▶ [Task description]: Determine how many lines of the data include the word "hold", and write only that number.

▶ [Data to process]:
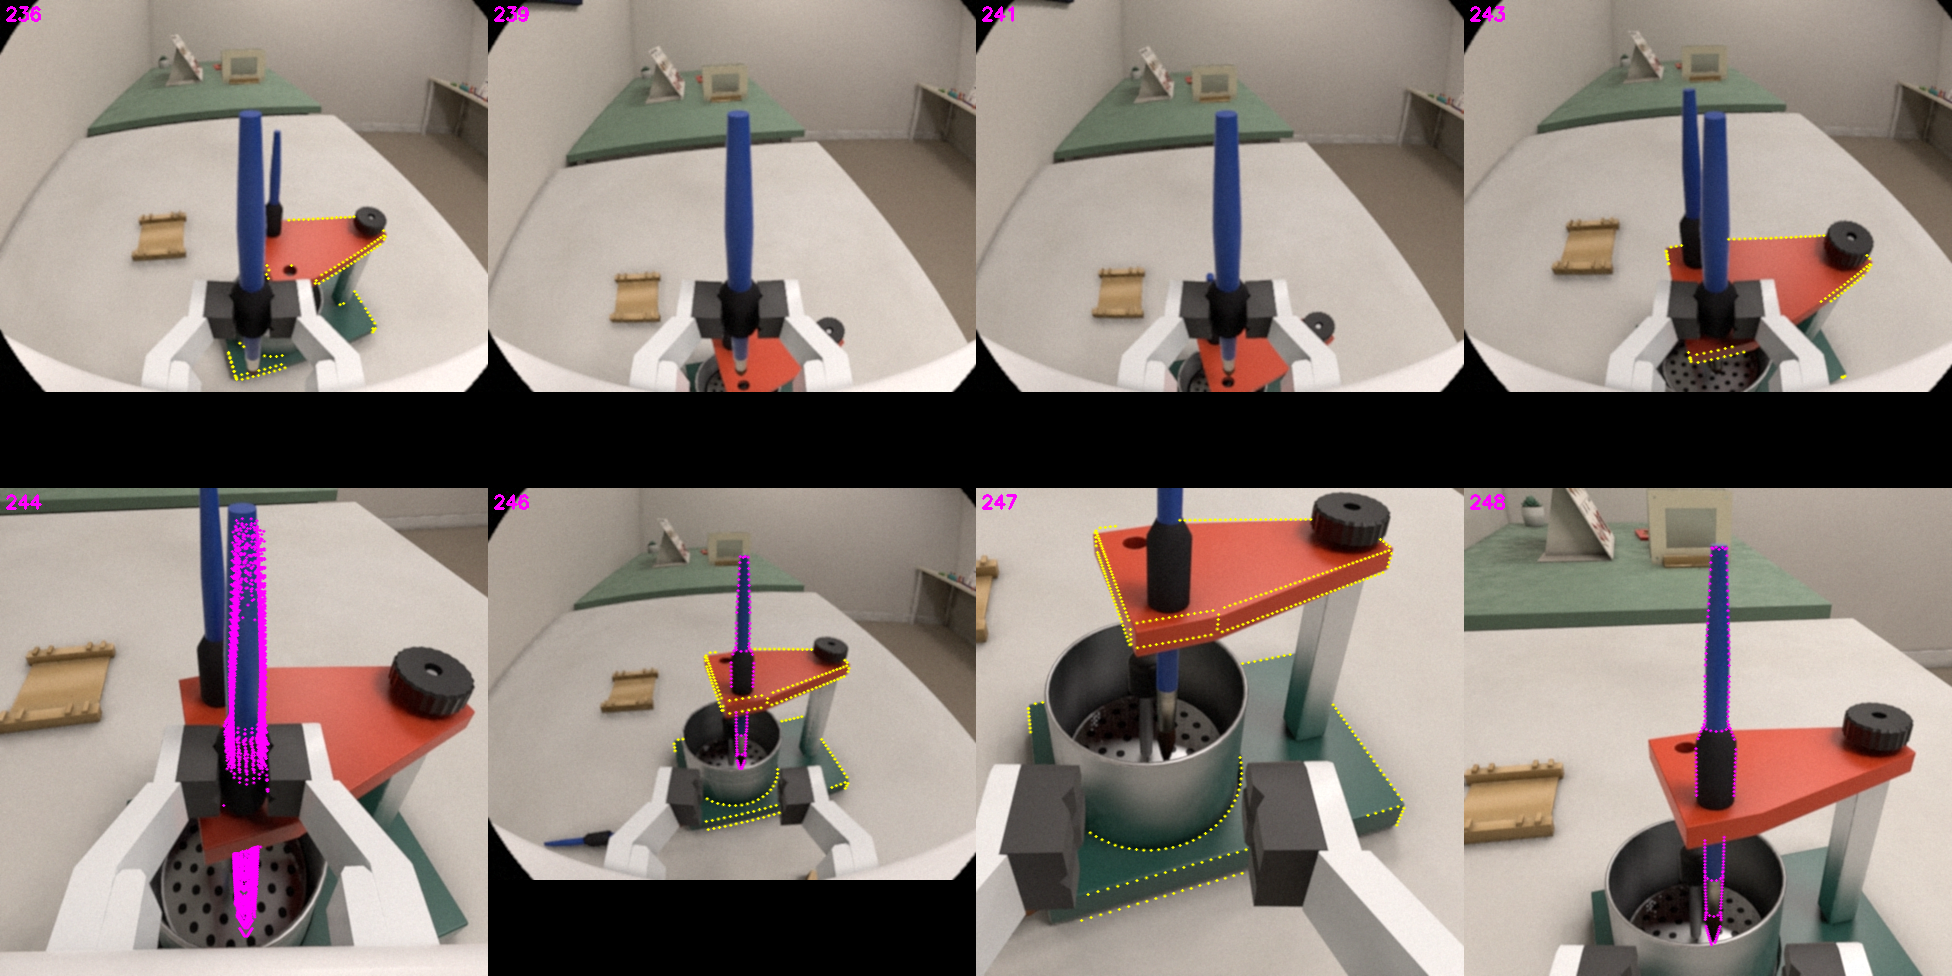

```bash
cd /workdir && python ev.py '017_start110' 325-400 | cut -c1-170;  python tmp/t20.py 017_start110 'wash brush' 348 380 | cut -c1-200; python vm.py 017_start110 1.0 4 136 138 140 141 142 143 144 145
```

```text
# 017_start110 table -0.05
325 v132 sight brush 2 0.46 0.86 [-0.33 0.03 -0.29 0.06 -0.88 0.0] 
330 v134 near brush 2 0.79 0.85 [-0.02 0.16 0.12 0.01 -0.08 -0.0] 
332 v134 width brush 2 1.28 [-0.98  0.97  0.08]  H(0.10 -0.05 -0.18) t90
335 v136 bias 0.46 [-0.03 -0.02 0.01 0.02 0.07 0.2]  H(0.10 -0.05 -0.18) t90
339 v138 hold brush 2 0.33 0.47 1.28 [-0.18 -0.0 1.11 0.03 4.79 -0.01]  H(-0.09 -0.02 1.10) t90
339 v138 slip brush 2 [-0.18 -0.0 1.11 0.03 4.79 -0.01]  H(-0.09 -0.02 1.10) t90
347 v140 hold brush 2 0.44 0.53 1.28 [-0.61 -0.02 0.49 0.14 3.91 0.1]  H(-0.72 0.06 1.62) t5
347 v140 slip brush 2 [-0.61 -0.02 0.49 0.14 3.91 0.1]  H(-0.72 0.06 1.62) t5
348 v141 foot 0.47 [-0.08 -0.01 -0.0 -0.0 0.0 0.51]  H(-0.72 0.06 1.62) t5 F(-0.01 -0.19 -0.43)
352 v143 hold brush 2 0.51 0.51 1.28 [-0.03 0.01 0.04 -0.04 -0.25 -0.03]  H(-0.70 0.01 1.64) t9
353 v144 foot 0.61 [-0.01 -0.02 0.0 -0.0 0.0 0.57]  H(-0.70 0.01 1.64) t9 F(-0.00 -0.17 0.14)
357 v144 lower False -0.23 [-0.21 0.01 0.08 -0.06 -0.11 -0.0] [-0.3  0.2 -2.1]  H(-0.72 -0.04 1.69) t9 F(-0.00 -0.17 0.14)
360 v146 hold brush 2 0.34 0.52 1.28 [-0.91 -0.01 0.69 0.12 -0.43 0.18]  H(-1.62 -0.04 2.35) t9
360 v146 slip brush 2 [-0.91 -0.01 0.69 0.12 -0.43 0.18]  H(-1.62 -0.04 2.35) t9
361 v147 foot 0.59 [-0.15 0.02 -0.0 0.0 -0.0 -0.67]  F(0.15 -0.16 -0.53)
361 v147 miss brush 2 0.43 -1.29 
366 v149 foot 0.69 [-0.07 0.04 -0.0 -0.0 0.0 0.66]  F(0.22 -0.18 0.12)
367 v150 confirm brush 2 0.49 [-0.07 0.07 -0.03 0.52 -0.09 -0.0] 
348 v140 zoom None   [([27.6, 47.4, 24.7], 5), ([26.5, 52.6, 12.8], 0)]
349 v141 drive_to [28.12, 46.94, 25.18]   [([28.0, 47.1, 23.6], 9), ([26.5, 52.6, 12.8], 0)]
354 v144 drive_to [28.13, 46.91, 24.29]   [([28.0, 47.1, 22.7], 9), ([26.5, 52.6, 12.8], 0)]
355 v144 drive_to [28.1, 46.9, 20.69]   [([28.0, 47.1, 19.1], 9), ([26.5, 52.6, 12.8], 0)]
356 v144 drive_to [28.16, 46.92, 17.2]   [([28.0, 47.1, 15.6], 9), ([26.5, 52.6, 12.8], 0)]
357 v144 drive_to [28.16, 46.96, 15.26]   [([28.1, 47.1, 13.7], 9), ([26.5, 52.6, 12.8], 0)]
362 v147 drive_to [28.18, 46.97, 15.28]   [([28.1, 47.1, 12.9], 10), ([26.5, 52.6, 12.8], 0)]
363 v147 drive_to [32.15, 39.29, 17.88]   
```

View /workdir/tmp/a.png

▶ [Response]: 4